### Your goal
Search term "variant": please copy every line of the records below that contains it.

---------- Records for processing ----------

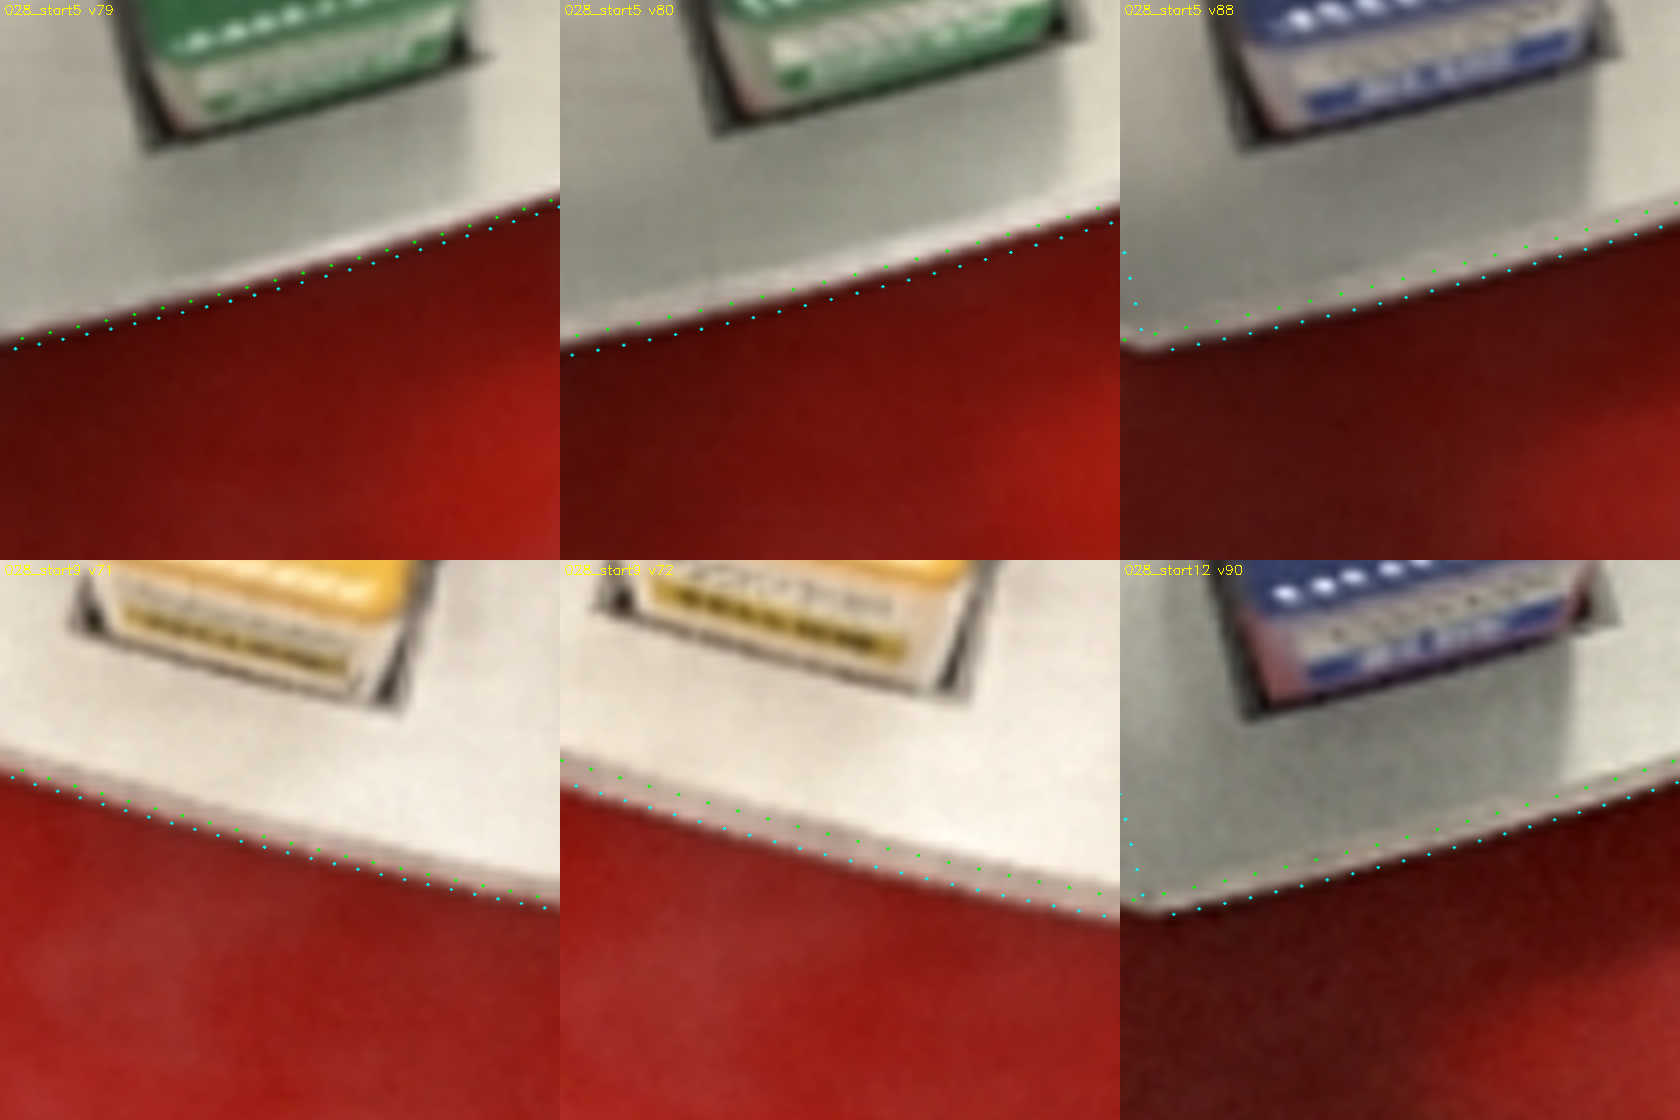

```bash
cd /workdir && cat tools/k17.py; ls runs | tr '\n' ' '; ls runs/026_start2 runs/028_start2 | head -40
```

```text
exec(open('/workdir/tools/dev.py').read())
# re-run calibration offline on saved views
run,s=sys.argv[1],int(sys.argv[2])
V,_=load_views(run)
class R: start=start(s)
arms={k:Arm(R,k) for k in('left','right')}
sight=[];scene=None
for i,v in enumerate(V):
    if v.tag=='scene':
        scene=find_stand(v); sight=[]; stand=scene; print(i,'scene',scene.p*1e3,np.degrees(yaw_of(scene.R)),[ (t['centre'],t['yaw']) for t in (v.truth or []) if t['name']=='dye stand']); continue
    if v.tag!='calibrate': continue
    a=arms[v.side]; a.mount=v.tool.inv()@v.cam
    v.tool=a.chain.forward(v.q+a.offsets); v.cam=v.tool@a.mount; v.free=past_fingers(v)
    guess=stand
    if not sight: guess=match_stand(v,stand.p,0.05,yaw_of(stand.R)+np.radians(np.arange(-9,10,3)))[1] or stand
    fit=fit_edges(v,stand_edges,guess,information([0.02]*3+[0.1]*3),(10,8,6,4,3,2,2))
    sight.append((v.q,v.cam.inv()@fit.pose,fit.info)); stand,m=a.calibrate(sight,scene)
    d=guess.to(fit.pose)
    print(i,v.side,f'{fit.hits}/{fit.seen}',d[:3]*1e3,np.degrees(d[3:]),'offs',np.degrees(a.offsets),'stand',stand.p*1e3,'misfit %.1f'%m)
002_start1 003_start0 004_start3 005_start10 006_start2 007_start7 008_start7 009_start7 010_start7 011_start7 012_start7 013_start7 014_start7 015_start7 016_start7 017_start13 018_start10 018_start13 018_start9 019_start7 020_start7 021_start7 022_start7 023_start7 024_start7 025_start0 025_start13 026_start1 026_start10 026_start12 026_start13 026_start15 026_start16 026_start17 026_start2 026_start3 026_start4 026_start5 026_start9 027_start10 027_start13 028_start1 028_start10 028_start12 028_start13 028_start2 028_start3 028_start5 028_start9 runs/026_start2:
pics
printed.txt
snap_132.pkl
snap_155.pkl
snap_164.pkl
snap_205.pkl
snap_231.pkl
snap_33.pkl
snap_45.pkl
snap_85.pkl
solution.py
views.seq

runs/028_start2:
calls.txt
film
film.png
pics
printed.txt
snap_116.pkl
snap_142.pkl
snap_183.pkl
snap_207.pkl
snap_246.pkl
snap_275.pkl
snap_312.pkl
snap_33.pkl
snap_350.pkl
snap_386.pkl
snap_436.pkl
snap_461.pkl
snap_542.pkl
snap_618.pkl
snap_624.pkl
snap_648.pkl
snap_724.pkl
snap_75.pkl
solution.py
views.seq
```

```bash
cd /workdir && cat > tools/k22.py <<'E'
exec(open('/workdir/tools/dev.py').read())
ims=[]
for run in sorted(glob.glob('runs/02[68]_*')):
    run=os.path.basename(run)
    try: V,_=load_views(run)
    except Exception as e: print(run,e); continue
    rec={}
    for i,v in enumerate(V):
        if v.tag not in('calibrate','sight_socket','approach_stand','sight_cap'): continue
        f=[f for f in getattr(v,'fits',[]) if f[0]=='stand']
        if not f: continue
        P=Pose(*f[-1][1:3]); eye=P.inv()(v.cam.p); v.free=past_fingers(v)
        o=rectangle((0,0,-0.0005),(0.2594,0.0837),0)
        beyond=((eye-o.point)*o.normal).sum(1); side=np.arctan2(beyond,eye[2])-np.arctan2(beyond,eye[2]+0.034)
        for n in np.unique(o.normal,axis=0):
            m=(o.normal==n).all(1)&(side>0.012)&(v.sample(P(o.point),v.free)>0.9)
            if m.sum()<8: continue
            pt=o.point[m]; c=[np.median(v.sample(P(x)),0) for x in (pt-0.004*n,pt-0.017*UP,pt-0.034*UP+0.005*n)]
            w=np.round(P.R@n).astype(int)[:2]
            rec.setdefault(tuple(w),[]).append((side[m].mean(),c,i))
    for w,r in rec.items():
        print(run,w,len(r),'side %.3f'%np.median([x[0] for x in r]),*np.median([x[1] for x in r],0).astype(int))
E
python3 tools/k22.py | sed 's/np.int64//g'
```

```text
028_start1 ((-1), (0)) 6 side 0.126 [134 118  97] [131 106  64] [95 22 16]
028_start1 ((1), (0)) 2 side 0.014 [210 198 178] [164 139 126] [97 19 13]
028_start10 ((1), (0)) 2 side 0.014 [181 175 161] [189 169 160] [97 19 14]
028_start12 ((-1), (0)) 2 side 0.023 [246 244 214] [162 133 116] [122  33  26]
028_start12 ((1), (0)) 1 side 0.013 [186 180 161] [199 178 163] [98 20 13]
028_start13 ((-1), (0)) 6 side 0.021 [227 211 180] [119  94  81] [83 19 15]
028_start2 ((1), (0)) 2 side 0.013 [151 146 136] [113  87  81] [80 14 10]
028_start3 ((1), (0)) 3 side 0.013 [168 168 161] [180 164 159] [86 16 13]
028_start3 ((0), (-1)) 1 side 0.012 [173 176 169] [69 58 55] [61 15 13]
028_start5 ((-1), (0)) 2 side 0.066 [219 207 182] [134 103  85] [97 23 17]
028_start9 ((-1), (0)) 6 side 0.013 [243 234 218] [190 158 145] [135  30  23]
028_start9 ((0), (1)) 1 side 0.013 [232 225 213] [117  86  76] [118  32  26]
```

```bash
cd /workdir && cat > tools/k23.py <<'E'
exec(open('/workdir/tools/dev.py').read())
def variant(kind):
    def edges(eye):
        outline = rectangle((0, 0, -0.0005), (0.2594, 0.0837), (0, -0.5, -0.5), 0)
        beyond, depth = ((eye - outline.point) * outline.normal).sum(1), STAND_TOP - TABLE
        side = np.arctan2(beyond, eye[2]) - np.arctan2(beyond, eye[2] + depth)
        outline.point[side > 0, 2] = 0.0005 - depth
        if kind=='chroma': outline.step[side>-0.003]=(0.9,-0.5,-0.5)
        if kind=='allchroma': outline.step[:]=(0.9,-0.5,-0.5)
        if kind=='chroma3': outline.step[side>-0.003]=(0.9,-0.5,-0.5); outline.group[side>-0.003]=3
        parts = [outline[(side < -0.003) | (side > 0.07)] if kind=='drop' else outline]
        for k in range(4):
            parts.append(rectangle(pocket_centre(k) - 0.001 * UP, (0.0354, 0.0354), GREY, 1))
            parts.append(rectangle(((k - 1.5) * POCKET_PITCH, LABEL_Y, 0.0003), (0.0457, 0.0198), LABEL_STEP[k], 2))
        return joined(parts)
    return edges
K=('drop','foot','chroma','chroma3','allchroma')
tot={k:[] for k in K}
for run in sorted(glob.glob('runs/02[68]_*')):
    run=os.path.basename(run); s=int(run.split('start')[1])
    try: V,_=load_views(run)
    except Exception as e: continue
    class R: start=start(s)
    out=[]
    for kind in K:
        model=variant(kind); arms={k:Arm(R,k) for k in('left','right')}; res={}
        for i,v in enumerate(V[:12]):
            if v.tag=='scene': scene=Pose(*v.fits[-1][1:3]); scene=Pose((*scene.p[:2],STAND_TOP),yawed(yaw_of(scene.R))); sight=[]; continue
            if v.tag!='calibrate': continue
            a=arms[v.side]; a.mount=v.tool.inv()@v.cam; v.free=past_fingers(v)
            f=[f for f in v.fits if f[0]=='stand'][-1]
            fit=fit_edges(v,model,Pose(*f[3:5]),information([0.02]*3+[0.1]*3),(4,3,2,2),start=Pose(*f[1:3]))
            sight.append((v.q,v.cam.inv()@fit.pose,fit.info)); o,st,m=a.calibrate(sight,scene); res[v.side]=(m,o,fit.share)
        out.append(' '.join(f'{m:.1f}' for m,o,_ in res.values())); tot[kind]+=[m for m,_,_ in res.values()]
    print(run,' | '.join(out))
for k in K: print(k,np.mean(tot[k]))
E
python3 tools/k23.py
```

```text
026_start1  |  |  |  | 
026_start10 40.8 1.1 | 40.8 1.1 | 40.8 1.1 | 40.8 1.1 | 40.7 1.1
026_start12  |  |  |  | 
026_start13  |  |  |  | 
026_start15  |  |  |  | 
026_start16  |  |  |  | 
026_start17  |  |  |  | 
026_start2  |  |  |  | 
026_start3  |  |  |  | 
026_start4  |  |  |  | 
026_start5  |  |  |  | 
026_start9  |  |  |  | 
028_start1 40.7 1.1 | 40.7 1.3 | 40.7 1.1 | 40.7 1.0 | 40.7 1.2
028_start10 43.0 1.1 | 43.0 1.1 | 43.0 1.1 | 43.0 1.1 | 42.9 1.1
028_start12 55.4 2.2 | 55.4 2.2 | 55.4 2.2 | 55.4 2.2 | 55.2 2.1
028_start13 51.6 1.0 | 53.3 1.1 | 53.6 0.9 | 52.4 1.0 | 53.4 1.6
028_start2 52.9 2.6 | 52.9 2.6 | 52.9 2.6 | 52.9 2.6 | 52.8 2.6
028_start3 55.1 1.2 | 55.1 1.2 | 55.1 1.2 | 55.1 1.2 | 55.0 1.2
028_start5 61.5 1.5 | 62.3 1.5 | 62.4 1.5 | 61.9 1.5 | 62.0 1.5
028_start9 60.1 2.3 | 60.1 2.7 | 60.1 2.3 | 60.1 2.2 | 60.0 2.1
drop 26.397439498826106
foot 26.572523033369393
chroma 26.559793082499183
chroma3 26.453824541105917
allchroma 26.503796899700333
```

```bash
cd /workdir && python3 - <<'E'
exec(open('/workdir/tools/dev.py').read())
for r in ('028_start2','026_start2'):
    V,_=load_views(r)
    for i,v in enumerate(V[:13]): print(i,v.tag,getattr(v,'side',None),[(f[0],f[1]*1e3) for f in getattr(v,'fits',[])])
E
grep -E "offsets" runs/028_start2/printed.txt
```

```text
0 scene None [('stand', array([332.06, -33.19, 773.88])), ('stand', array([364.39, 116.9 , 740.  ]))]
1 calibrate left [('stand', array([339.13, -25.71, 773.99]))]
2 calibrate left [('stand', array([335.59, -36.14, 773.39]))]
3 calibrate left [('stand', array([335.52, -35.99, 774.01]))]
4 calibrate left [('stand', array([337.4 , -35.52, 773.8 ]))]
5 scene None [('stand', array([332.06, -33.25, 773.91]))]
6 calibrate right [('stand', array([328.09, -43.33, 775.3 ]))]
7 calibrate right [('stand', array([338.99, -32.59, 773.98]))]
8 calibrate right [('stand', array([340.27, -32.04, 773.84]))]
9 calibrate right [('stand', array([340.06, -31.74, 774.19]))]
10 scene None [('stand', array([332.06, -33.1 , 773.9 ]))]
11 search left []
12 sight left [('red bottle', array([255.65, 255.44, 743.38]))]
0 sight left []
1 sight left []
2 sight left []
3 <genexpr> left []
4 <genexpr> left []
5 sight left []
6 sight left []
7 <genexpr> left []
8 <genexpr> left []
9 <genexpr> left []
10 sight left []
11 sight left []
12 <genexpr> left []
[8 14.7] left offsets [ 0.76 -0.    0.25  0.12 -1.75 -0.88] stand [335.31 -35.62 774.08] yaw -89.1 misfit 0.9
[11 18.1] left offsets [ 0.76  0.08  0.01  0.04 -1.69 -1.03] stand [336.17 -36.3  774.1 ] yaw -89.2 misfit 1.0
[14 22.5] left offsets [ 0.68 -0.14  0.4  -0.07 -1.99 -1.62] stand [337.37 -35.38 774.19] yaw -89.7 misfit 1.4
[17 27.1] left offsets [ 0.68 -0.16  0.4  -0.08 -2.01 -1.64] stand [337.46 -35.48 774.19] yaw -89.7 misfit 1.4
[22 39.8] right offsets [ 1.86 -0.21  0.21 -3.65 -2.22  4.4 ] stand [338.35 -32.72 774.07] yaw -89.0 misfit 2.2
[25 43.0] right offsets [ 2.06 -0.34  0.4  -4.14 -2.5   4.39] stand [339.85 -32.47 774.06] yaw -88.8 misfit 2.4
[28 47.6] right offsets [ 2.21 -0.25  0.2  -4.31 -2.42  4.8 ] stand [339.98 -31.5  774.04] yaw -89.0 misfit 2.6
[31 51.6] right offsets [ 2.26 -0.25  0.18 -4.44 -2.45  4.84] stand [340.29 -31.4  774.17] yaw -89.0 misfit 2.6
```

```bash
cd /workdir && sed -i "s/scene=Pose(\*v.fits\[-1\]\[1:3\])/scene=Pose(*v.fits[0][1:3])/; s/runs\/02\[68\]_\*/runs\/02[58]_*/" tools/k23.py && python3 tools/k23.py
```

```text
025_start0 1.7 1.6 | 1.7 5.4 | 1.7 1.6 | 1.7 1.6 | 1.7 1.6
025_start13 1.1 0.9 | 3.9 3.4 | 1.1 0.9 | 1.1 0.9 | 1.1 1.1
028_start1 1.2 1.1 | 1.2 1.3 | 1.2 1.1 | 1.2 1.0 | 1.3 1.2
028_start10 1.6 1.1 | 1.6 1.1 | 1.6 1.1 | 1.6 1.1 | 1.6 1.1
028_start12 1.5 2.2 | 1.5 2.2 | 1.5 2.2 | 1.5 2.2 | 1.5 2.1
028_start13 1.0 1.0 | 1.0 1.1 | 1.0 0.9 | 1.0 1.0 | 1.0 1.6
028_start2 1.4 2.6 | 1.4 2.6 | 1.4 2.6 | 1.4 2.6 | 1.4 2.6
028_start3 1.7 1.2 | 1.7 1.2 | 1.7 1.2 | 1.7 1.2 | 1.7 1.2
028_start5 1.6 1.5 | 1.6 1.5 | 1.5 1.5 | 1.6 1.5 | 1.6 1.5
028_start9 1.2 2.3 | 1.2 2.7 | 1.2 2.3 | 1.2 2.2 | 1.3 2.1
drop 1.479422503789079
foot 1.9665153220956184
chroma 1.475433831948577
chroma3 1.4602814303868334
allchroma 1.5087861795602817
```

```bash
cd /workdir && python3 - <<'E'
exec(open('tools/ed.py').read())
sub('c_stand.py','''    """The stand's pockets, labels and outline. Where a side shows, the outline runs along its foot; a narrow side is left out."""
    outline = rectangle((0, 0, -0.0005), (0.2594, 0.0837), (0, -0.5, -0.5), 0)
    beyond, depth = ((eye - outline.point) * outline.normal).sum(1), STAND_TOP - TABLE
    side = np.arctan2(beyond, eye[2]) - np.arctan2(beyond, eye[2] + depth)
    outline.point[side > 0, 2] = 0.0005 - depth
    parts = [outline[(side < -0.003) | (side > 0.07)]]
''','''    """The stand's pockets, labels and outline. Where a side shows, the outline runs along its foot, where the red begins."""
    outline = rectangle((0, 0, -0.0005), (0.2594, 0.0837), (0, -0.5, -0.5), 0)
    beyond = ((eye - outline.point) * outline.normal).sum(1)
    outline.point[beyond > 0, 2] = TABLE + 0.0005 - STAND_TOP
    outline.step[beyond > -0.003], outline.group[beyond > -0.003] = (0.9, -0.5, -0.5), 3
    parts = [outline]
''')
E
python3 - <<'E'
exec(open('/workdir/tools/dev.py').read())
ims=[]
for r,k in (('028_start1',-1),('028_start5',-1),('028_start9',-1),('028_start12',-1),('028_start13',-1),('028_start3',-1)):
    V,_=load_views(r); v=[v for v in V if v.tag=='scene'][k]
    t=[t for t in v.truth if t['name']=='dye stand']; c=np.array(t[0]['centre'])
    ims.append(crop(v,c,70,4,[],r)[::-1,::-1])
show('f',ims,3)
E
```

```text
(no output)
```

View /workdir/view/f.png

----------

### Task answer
def variant(kind):
        model=variant(kind); arms={k:Arm(R,k) for k in('left','right')}; res={}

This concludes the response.